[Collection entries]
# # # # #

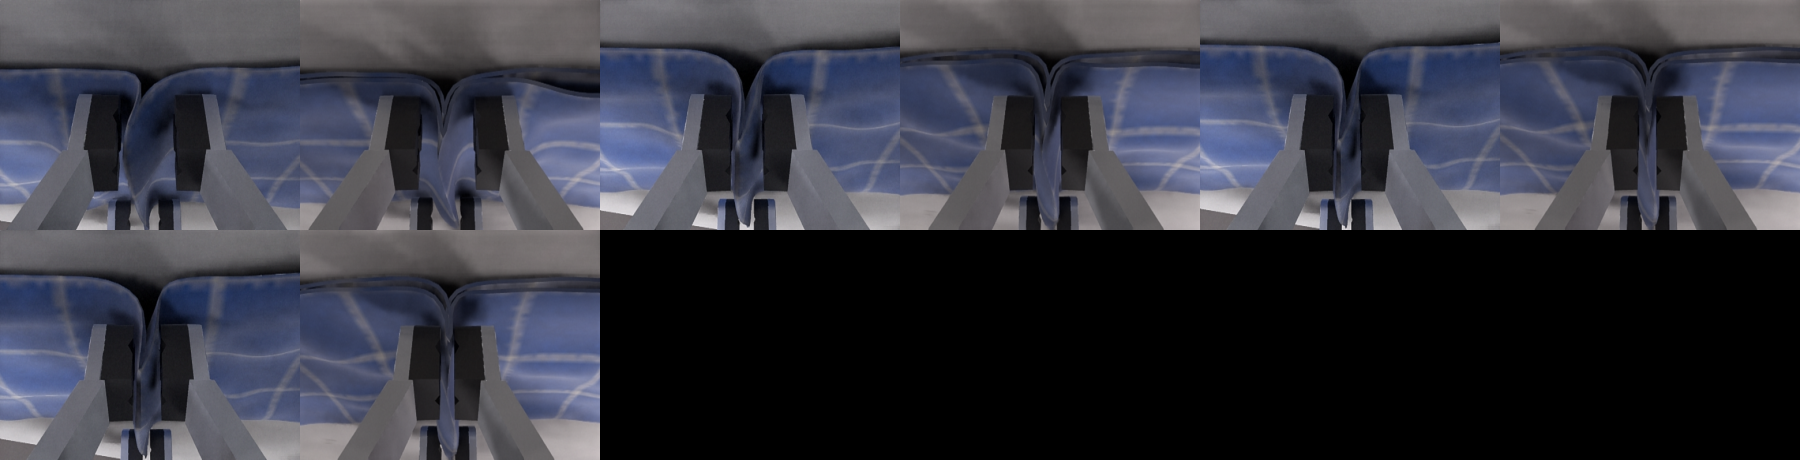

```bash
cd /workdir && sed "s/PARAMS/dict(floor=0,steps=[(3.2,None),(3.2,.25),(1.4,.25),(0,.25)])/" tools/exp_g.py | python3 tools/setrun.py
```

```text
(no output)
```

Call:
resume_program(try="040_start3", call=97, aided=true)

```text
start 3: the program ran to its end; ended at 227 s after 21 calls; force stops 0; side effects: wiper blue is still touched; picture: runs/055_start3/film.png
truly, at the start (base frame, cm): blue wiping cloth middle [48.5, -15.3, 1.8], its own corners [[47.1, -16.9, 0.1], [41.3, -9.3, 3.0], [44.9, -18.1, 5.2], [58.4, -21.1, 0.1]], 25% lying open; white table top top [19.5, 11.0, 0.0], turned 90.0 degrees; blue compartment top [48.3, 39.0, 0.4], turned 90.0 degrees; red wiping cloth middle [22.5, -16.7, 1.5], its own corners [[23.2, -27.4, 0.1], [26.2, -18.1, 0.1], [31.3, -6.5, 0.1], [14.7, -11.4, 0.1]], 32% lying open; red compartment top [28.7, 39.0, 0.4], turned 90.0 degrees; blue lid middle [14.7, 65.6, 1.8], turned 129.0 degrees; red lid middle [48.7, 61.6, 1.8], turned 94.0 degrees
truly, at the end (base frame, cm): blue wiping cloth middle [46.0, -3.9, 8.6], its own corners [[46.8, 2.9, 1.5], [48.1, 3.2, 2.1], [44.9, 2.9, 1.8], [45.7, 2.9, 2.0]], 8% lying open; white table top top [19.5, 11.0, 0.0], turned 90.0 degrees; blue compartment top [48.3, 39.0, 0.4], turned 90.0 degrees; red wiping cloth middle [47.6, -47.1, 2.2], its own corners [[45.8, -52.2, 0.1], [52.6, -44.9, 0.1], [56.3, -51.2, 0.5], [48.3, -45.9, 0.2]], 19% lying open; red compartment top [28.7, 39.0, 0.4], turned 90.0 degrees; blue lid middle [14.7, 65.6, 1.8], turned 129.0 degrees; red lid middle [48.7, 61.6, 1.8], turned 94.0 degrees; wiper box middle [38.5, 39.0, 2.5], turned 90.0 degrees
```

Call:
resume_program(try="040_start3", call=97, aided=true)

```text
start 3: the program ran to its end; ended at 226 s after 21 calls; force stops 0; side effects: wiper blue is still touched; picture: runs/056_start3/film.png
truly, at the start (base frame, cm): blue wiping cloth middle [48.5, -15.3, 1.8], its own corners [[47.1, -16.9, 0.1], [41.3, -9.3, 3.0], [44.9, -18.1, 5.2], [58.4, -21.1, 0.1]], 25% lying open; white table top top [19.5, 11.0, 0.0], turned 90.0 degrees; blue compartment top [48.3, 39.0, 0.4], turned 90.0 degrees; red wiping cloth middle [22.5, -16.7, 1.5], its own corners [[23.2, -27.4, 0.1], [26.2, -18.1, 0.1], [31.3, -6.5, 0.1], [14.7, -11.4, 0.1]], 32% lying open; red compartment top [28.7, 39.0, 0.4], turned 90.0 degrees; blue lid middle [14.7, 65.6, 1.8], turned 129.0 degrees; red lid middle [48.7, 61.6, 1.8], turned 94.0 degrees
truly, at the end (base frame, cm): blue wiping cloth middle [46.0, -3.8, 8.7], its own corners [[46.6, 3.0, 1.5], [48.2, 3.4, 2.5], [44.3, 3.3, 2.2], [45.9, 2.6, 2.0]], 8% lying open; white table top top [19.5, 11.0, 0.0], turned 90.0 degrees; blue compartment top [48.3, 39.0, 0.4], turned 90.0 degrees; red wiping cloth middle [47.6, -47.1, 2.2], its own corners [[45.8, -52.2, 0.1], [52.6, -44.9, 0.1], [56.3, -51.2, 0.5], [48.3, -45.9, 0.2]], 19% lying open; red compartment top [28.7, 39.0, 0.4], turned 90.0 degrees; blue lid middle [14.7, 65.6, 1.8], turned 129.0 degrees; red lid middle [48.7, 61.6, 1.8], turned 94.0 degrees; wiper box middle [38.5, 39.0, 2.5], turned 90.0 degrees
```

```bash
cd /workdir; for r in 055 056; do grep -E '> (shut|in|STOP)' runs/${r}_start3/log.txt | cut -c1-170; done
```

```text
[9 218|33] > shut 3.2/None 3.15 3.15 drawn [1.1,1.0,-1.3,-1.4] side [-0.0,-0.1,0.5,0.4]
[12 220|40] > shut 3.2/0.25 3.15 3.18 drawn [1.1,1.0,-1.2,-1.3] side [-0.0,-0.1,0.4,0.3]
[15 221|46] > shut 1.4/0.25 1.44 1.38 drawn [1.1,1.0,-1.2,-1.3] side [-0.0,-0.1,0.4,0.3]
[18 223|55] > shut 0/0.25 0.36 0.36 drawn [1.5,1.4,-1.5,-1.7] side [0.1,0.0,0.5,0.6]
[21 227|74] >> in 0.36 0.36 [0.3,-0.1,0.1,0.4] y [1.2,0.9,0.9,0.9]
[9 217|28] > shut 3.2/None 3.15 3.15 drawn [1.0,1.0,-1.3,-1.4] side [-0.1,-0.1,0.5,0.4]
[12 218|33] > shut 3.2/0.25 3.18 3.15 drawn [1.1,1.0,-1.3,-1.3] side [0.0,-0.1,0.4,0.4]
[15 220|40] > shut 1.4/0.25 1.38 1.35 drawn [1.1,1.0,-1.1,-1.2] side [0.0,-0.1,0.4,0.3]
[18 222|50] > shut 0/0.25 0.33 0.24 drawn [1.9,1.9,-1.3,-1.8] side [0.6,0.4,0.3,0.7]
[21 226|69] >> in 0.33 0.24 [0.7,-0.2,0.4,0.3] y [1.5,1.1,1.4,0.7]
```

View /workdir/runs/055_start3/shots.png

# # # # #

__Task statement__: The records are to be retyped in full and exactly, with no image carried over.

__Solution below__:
```bash
cd /workdir && sed "s/PARAMS/dict(floor=0,steps=[(3.2,None),(3.2,.25),(1.4,.25),(0,.25)])/" tools/exp_g.py | python3 tools/setrun.py
```

```text
(no output)
```

Call:
resume_program(try="040_start3", call=97, aided=true)

```text
start 3: the program ran to its end; ended at 227 s after 21 calls; force stops 0; side effects: wiper blue is still touched; picture: runs/055_start3/film.png
truly, at the start (base frame, cm): blue wiping cloth middle [48.5, -15.3, 1.8], its own corners [[47.1, -16.9, 0.1], [41.3, -9.3, 3.0], [44.9, -18.1, 5.2], [58.4, -21.1, 0.1]], 25% lying open; white table top top [19.5, 11.0, 0.0], turned 90.0 degrees; blue compartment top [48.3, 39.0, 0.4], turned 90.0 degrees; red wiping cloth middle [22.5, -16.7, 1.5], its own corners [[23.2, -27.4, 0.1], [26.2, -18.1, 0.1], [31.3, -6.5, 0.1], [14.7, -11.4, 0.1]], 32% lying open; red compartment top [28.7, 39.0, 0.4], turned 90.0 degrees; blue lid middle [14.7, 65.6, 1.8], turned 129.0 degrees; red lid middle [48.7, 61.6, 1.8], turned 94.0 degrees
truly, at the end (base frame, cm): blue wiping cloth middle [46.0, -3.9, 8.6], its own corners [[46.8, 2.9, 1.5], [48.1, 3.2, 2.1], [44.9, 2.9, 1.8], [45.7, 2.9, 2.0]], 8% lying open; white table top top [19.5, 11.0, 0.0], turned 90.0 degrees; blue compartment top [48.3, 39.0, 0.4], turned 90.0 degrees; red wiping cloth middle [47.6, -47.1, 2.2], its own corners [[45.8, -52.2, 0.1], [52.6, -44.9, 0.1], [56.3, -51.2, 0.5], [48.3, -45.9, 0.2]], 19% lying open; red compartment top [28.7, 39.0, 0.4], turned 90.0 degrees; blue lid middle [14.7, 65.6, 1.8], turned 129.0 degrees; red lid middle [48.7, 61.6, 1.8], turned 94.0 degrees; wiper box middle [38.5, 39.0, 2.5], turned 90.0 degrees
```

Call:
resume_program(try="040_start3", call=97, aided=true)

```text
start 3: the program ran to its end; ended at 226 s after 21 calls; force stops 0; side effects: wiper blue is still touched; picture: runs/056_start3/film.png
truly, at the start (base frame, cm): blue wiping cloth middle [48.5, -15.3, 1.8], its own corners [[47.1, -16.9, 0.1], [41.3, -9.3, 3.0], [44.9, -18.1, 5.2], [58.4, -21.1, 0.1]], 25% lying open; white table top top [19.5, 11.0, 0.0], turned 90.0 degrees; blue compartment top [48.3, 39.0, 0.4], turned 90.0 degrees; red wiping cloth middle [22.5, -16.7, 1.5], its own corners [[23.2, -27.4, 0.1], [26.2, -18.1, 0.1], [31.3, -6.5, 0.1], [14.7, -11.4, 0.1]], 32% lying open; red compartment top [28.7, 39.0, 0.4], turned 90.0 degrees; blue lid middle [14.7, 65.6, 1.8], turned 129.0 degrees; red lid middle [48.7, 61.6, 1.8], turned 94.0 degrees
truly, at the end (base frame, cm): blue wiping cloth middle [46.0, -3.8, 8.7], its own corners [[46.6, 3.0, 1.5], [48.2, 3.4, 2.5], [44.3, 3.3, 2.2], [45.9, 2.6, 2.0]], 8% lying open; white table top top [19.5, 11.0, 0.0], turned 90.0 degrees; blue compartment top [48.3, 39.0, 0.4], turned 90.0 degrees; red wiping cloth middle [47.6, -47.1, 2.2], its own corners [[45.8, -52.2, 0.1], [52.6, -44.9, 0.1], [56.3, -51.2, 0.5], [48.3, -45.9, 0.2]], 19% lying open; red compartment top [28.7, 39.0, 0.4], turned 90.0 degrees; blue lid middle [14.7, 65.6, 1.8], turned 129.0 degrees; red lid middle [48.7, 61.6, 1.8], turned 94.0 degrees; wiper box middle [38.5, 39.0, 2.5], turned 90.0 degrees
```

```bash
cd /workdir; for r in 055 056; do grep -E '> (shut|in|STOP)' runs/${r}_start3/log.txt | cut -c1-170; done
```

```text
[9 218|33] > shut 3.2/None 3.15 3.15 drawn [1.1,1.0,-1.3,-1.4] side [-0.0,-0.1,0.5,0.4]
[12 220|40] > shut 3.2/0.25 3.15 3.18 drawn [1.1,1.0,-1.2,-1.3] side [-0.0,-0.1,0.4,0.3]
[15 221|46] > shut 1.4/0.25 1.44 1.38 drawn [1.1,1.0,-1.2,-1.3] side [-0.0,-0.1,0.4,0.3]
[18 223|55] > shut 0/0.25 0.36 0.36 drawn [1.5,1.4,-1.5,-1.7] side [0.1,0.0,0.5,0.6]
[21 227|74] >> in 0.36 0.36 [0.3,-0.1,0.1,0.4] y [1.2,0.9,0.9,0.9]
[9 217|28] > shut 3.2/None 3.15 3.15 drawn [1.0,1.0,-1.3,-1.4] side [-0.1,-0.1,0.5,0.4]
[12 218|33] > shut 3.2/0.25 3.18 3.15 drawn [1.1,1.0,-1.3,-1.3] side [0.0,-0.1,0.4,0.4]
[15 220|40] > shut 1.4/0.25 1.38 1.35 drawn [1.1,1.0,-1.1,-1.2] side [0.0,-0.1,0.4,0.3]
[18 222|50] > shut 0/0.25 0.33 0.24 drawn [1.9,1.9,-1.3,-1.8] side [0.6,0.4,0.3,0.7]
[21 226|69] >> in 0.33 0.24 [0.7,-0.2,0.4,0.3] y [1.5,1.1,1.4,0.7]
```

View /workdir/runs/055_start3/shots.png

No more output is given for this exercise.